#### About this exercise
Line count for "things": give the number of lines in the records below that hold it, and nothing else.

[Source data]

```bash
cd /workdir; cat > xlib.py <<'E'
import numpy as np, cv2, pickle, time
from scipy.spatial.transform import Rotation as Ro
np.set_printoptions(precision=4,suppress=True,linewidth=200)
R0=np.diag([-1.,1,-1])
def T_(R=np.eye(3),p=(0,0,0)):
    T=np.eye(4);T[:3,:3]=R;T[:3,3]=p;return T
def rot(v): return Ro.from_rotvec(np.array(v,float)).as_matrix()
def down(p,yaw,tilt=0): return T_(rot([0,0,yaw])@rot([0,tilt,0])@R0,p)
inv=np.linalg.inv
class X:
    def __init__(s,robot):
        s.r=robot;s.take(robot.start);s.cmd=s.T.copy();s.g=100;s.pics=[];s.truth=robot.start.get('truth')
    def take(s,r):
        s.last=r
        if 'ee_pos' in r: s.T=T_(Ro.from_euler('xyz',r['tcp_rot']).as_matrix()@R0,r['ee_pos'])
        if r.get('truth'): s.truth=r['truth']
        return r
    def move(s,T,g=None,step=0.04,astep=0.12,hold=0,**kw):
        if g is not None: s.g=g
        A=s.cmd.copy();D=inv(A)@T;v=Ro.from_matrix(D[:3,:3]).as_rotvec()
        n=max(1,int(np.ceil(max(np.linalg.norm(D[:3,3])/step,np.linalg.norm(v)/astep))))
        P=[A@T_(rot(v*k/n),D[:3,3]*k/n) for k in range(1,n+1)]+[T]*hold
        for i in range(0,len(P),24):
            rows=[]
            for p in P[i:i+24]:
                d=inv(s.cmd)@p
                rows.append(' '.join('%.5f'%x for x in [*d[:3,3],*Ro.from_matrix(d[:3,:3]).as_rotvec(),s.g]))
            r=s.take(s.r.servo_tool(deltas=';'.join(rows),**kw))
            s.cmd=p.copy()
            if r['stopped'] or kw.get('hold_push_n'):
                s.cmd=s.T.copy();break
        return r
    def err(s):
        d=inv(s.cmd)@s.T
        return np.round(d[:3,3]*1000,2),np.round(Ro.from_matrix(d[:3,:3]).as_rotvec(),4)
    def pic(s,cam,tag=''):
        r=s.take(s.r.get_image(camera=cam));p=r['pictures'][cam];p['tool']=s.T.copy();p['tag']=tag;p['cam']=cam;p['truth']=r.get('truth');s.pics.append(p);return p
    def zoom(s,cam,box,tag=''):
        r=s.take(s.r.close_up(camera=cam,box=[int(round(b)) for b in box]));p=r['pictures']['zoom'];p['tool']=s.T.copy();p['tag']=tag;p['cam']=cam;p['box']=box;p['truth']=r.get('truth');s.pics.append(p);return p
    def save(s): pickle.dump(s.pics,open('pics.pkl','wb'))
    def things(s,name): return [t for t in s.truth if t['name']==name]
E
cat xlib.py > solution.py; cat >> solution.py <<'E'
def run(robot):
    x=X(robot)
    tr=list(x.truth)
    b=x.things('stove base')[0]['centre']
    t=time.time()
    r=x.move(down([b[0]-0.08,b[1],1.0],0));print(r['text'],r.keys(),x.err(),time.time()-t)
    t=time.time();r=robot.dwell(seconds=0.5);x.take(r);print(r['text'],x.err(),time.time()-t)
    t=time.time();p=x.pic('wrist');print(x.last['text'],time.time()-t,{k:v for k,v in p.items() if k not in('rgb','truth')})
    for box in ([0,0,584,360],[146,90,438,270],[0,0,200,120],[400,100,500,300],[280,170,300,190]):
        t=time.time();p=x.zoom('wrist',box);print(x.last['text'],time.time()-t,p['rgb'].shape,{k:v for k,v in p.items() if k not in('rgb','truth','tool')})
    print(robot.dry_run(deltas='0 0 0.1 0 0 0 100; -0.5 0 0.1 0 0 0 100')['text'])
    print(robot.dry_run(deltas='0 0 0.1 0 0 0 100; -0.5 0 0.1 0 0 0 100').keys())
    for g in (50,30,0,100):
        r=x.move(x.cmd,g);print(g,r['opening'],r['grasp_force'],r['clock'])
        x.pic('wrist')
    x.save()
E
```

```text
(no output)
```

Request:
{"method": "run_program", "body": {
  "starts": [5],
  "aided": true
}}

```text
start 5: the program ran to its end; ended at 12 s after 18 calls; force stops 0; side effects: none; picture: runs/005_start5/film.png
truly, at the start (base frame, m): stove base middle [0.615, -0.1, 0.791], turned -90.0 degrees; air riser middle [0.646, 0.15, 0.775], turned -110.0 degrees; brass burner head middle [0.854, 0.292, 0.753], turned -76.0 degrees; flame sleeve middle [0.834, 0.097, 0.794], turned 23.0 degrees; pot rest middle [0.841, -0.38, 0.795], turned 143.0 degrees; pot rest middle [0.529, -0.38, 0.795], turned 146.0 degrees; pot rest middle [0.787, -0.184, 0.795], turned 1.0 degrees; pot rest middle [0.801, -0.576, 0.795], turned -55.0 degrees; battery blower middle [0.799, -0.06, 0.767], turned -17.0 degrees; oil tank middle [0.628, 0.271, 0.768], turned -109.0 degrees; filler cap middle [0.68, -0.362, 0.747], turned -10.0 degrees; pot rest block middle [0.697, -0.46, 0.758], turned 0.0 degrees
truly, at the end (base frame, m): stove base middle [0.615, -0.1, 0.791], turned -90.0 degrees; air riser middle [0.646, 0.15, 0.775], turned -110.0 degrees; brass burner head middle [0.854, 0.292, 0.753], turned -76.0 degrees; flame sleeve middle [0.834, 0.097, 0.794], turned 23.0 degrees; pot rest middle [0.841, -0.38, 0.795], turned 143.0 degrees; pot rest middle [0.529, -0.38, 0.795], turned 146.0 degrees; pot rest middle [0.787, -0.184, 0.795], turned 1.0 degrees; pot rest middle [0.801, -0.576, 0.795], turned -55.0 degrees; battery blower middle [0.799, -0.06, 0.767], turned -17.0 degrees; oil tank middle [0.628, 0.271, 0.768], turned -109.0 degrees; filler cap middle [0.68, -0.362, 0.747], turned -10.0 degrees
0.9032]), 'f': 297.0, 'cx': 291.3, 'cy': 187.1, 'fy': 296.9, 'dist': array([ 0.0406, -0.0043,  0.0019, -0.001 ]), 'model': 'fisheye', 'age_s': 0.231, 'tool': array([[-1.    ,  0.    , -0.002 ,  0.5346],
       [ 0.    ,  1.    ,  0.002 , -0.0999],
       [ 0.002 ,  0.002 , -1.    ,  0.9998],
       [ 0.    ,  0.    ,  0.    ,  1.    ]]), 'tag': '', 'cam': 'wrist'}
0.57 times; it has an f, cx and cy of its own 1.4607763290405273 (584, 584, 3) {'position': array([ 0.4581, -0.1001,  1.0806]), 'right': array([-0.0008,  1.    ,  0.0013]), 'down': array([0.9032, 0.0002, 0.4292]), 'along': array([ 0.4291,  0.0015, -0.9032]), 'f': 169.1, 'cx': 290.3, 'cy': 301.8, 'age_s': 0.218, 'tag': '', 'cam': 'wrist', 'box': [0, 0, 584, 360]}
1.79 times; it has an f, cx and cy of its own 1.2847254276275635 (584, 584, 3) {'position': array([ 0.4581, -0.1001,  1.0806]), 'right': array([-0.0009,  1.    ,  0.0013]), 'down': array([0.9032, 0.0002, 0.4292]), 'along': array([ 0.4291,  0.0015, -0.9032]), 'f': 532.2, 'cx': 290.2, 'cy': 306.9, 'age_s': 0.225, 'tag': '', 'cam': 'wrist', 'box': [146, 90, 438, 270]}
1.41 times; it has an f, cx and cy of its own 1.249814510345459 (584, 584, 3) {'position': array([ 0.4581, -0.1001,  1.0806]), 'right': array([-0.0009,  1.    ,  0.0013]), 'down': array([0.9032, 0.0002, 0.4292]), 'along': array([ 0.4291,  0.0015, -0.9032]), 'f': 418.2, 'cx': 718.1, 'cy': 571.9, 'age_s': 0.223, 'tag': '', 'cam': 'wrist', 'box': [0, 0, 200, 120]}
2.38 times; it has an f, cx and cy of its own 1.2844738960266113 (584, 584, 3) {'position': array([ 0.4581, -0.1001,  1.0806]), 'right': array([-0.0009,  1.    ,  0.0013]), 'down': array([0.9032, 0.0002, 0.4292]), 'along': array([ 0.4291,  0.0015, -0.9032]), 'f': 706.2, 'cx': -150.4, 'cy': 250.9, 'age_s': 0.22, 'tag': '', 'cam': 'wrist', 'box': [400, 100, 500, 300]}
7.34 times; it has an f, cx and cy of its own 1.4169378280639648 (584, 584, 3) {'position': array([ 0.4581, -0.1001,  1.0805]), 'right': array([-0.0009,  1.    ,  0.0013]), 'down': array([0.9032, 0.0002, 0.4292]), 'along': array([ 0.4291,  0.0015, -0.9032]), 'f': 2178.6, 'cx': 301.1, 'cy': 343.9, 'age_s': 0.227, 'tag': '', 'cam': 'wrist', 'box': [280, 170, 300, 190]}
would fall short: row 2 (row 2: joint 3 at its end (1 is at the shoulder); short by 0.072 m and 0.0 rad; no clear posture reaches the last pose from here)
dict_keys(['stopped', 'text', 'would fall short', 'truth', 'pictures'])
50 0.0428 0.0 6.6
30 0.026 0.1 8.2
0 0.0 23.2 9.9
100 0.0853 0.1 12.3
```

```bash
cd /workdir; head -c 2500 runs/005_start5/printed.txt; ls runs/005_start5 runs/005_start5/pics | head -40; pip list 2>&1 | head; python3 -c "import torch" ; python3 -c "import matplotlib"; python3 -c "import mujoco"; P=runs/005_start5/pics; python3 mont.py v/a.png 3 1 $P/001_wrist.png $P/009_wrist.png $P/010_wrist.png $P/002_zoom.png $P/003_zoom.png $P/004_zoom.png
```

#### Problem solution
2